This maneuver is limited to shirts that one puts on by pulling them over one's head, right? Surely nobody does this with button-front dress shirts?
Shouldn't just typing "take your shirt off" into the google be helpful on this?
Surely so! Maybe I can clarify by adding "with head".
No, button front shirts you take off the regular way and then wave them over your head like a helicopter. Is it hot in here?
Surely nobody does this with button-front dress shirts?
Actually, Don did it with a button-down in the move that caught my attention. He was drunk, though. This is in Season 4, so no spoilers if he switches methods later on.
It's a pretty attractive move, I will admit. You all should keep doing it.
12 OK, you all just twirl your hair or something in case you don't feel like twerking. Wait, the musical episode is not a good sign in the life cycle of a sitcom.
Ginuwine's family name is Lumpkin.
I can't do it, I don't think. I take my shirts off one-handed, though, from the bottom left side using my right hand.
I've done this with both t-shirts and button-front shirts. But with t-shirts, it does stretch out the necks.
I don't do this, never tried, but I do have an idiosyncratic way of putting on T-shirts: hold it out in front of you by the shoulders, front side forward, toss it in the air so it spins 180 degrees along its horizontal axis, grab it by the hems, then put it on. I think I may have had some trouble in my youth getting them on right-side-forward.
Putting on shirts is completely different. I have a jig for that.
I consistently hang my shirts with the back to the right. If I hang the shirt the wrong way, there's an excellent chance I'll wear it backward all day.
18: She gives me $5 whenever something I say gets made the mouse-over text.

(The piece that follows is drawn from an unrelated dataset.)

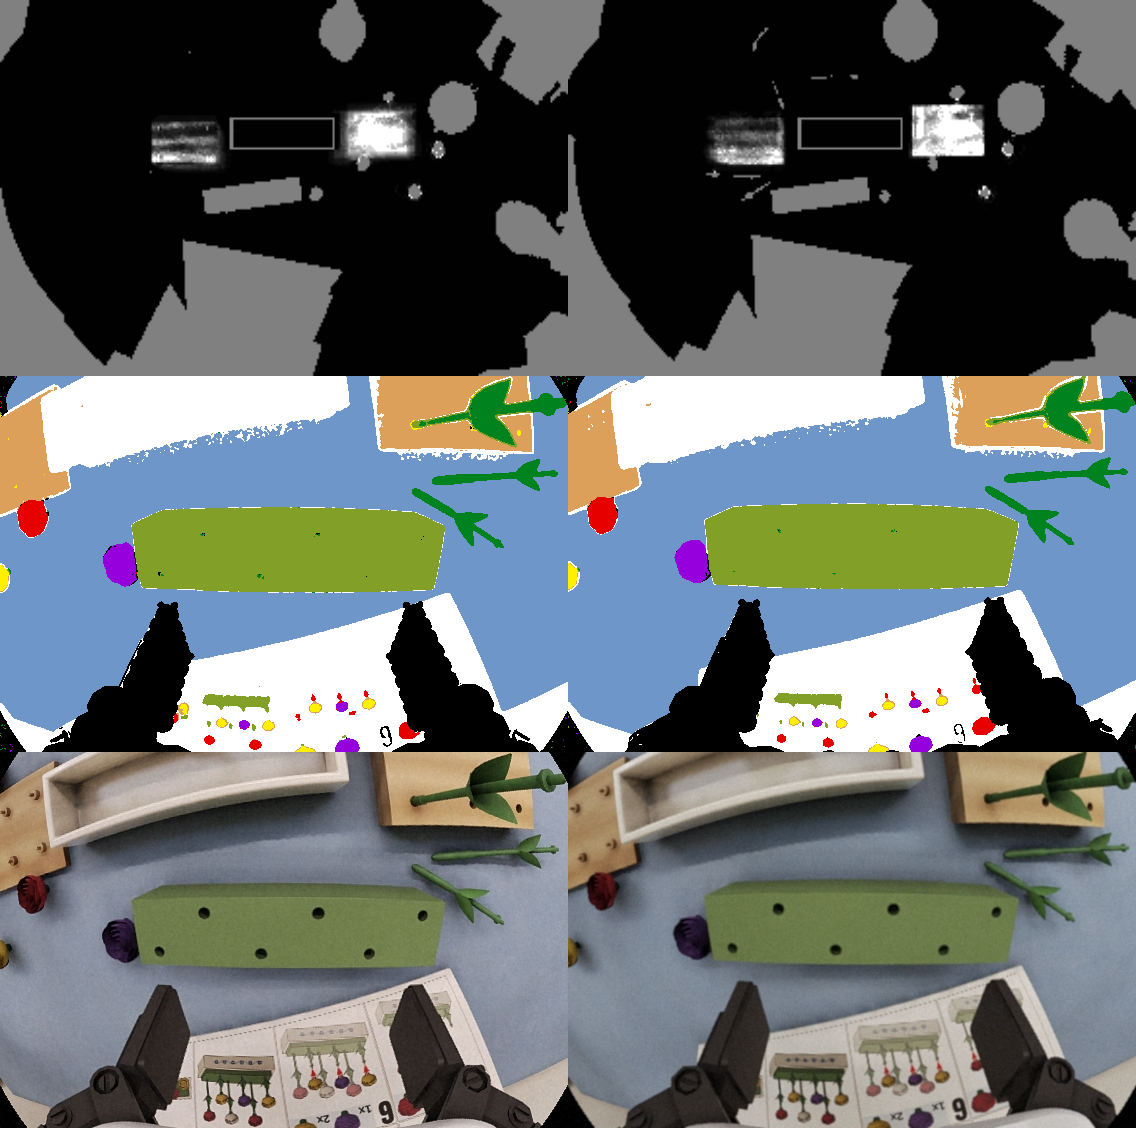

That's a very complicated way of earning your Rusty Nails.
I bet Jon Hamm also removes his shirts this way. He just looks like he would.
I do it sometimes, so it's not just the men among us.
I take off my shirt like this too, heebie! Teeshirts *and* button-downs!
But I'm not nearly as hot as Don Draper while I'm doing it!
I just tried this. It was impossible. Either my shirt's fabric was too heavy, or the shirt's cut was too tight, or being soaked with sweat (I just biked home from work and it's 90 degrees out) makes it harder.
Nice work. Now, how will Heebie get us all out of our pants?
I do this when I am sweaty and my shirt is kinda stuck to me.
I grab the inside of the neck on both sides and pull the shirt over my head. I could and probably have taken off my shirt with one hand but I don't do that normally.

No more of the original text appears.